Speaking of Supreme Beings, rumor had it that the father of postcolonial theory, Bhabha, lingered especially long over Ranbir Kaleka’s painting-cum-video installations. (Perhaps, he was pondering their “in-between-ness”?). Nearby, artists Jiten Thukral and Sumir Tagra played it safe. This mischievous duo, better known as T&T, set up a billiard table with two balls––a pink one that stood for one’s sexual partner and a white one that symbolized condoms. If participants got either ball into a hole, they received a gift: boxer shorts printed with images of condoms. Elsewhere, artworks seemed to be flying off their perches as rapidly as T&T’s billiard balls were ricocheting around the table. Dealer Mortimer Chatterjee couldn’t have been happier: “The Indian art scene has come of age,” he bubbled, having sold all his wares.

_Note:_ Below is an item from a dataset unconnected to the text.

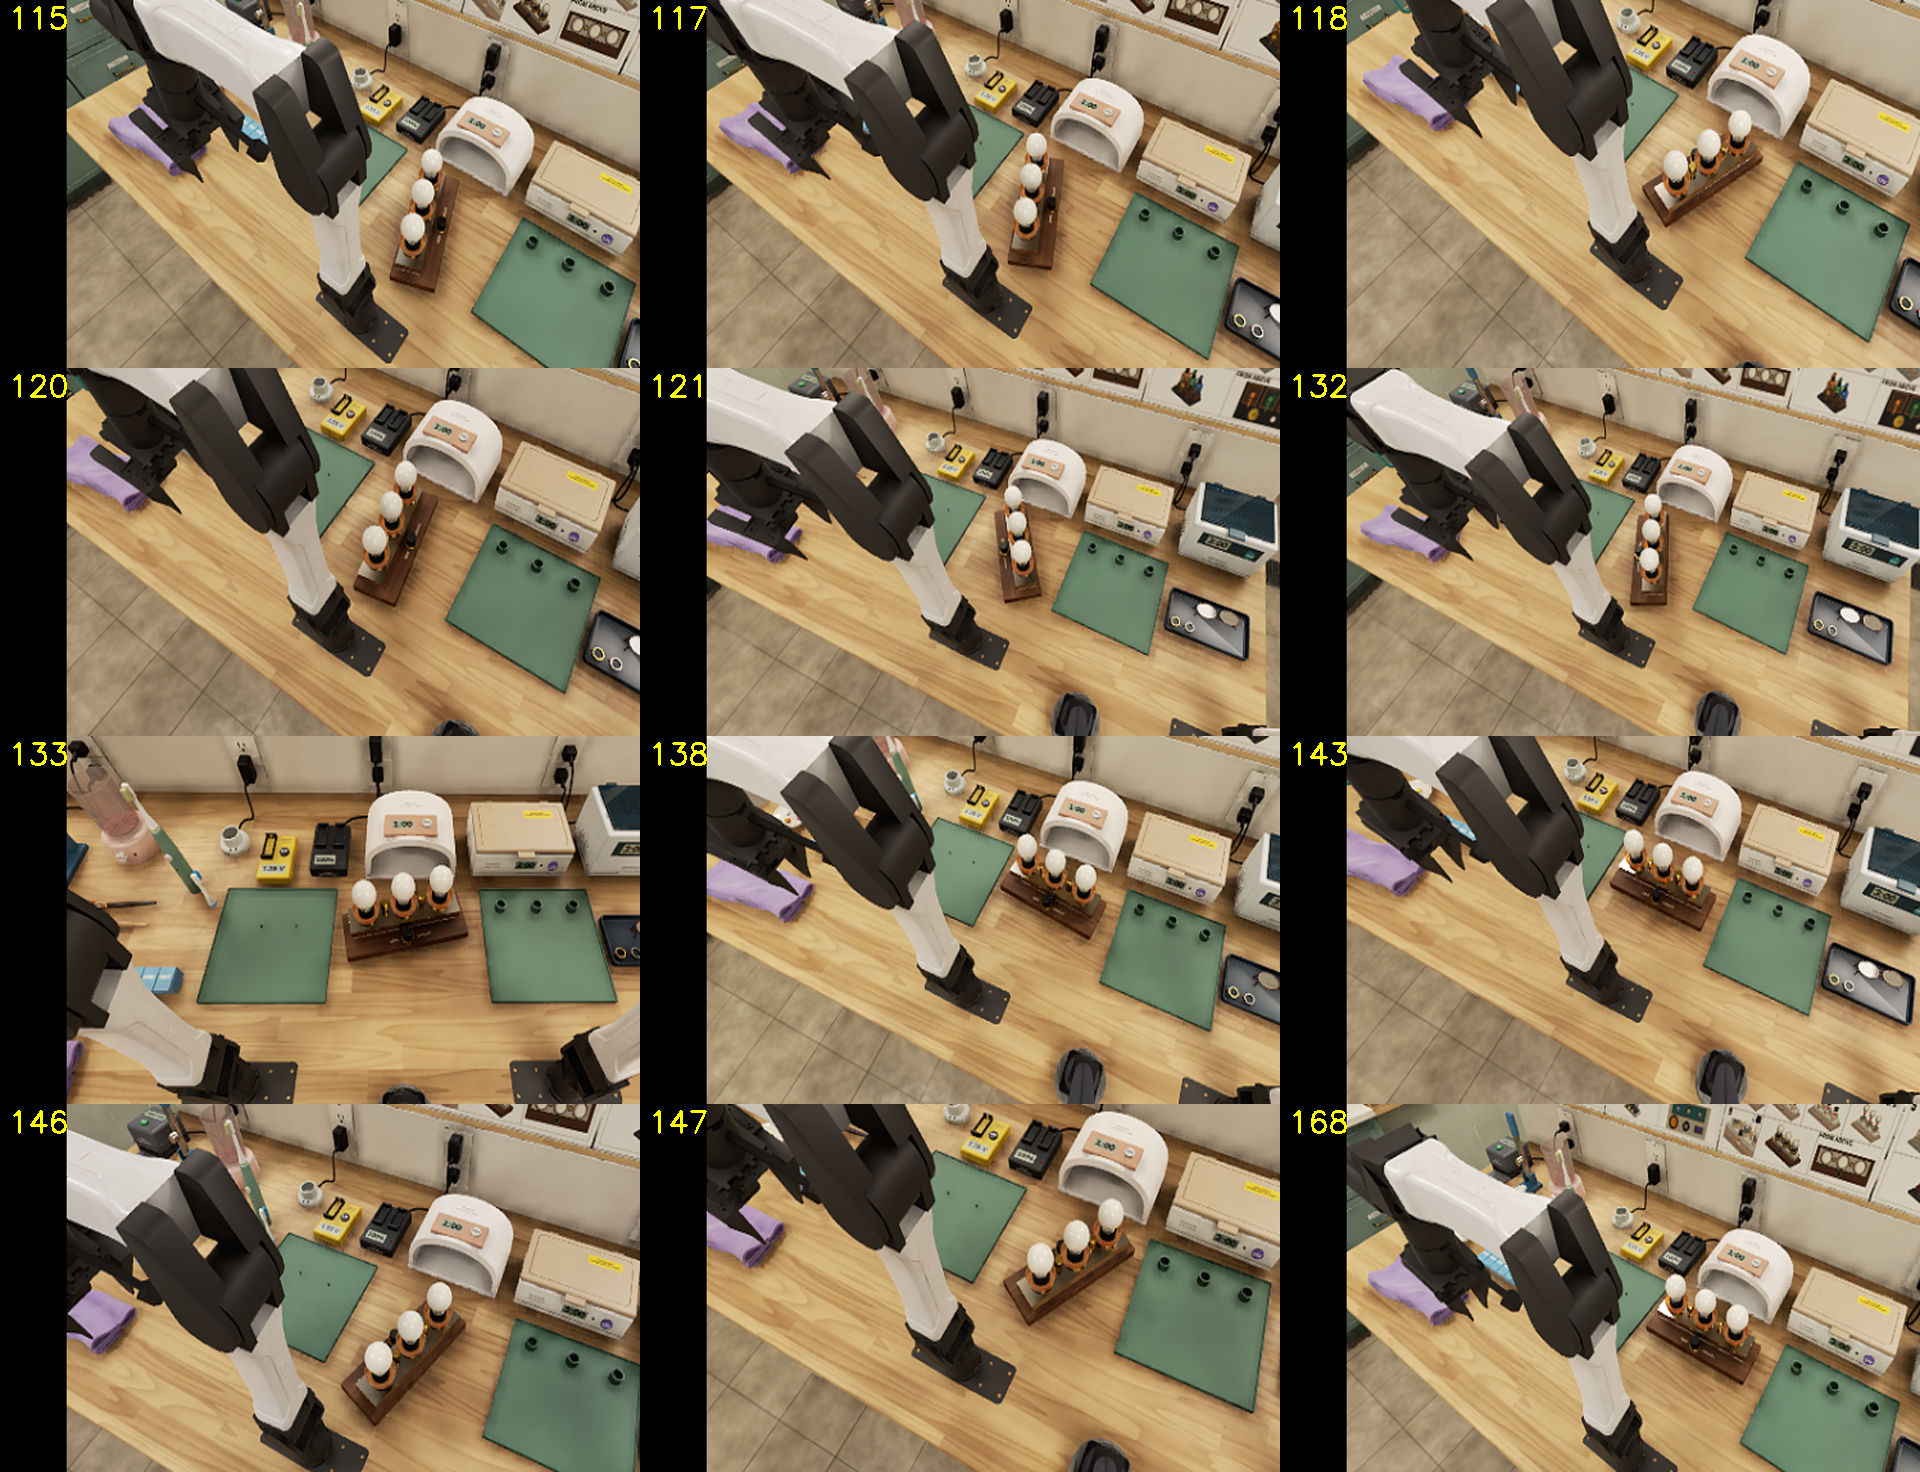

In her official postfair statement, the summit’s director, Neha Kirpal, announced that there “were literally hundreds of first-time buyers” and “many of the most expensive works . . . went to international private collectors.” Yet not everyone was raking in the chips. New York’s Thomas Erben, who participated last year, confessed to playing the waiting game: “I have heard from colleagues that in the Indian market only Indian or India-related material sells. This still seems to be the case.” Such dampeners notwithstanding, there was general jubilation that at least Indian collectors were buying.
If some galleries decided not to participate at the summit, they benefited from its presence in the city anyway. This was certainly the case for Talwar Gallery’s solo exhibition of Ranjani Shettar’s dreamy gold-and-blue installations. In Lagoon, azure- and pistachio-hued beads dangled from the ceiling. Resembling bunches of glossy fruit in deep, dark forests, the work provided a restful respite from the fair’s bustle. “There’s so much energy around the summit that it’s spilling over into satellite events,” observed Radhika Chopra, director of the nonprofit Foundation for Indian Contemporary Art. The most glittering of these “spillovers” was the Škoda Art Prize 2011. Its launch at the Taj Palace Hotel was (arguably) more glamorous than the summit’s opening. Modeled along the lines of Tate Britain’s Turner Prize, the award was given to Delhi-based Mithu Sen, to the jubilation of the artist and the distress of some critics who felt that Kiran Subbaiah should have bagged it instead. Luckily, we could drown our sorrows with champagne cocktails as we pondered Sen’s audio-visual display, which featured (among other treats) pink drawings of naked men coupling and defecating next to white flowers.

The summit’s self-congratulatory mood was tempered with debates about lacunae in India’s infrastructure––most of the fair’s panel discussions addressed this concern. Such talks are timely given the plans afoot for a new museum in Delhi (which The Guardian has already dubbed “Delhi’s Tate”) as well as the state of that city’s government-run National Gallery of Modern Art. The latter is hosting Anish Kapoor’s first retrospective in India in its new wing. Given that the Exhibition Hall’s gleaming black-tiled floor (that could belong to a classy bathroom) drags attention away from Kapoor’s works, even a sympathetic observer would have to admit that the show has not exactly boosted the NGMA’s reputation.
Anupam Poddar’s closing party at his private museum––aka the Devi Art Foundation––compounded the impression that different versions of India are currently jostling against one another. Here, pink martinis battled with the flavor of juicy, orange-spiraled jelabis; a shadow puppet show from Andhra Pradesh, reenacting the Ramayana (think Hanuman, the monkey god, stamping on blue-black demons), competed with the seductive strains of Bollywood hits wafting from the dance floor. “What is, like, authentic?” muttered a perplexed visiting journalist in the wee hours.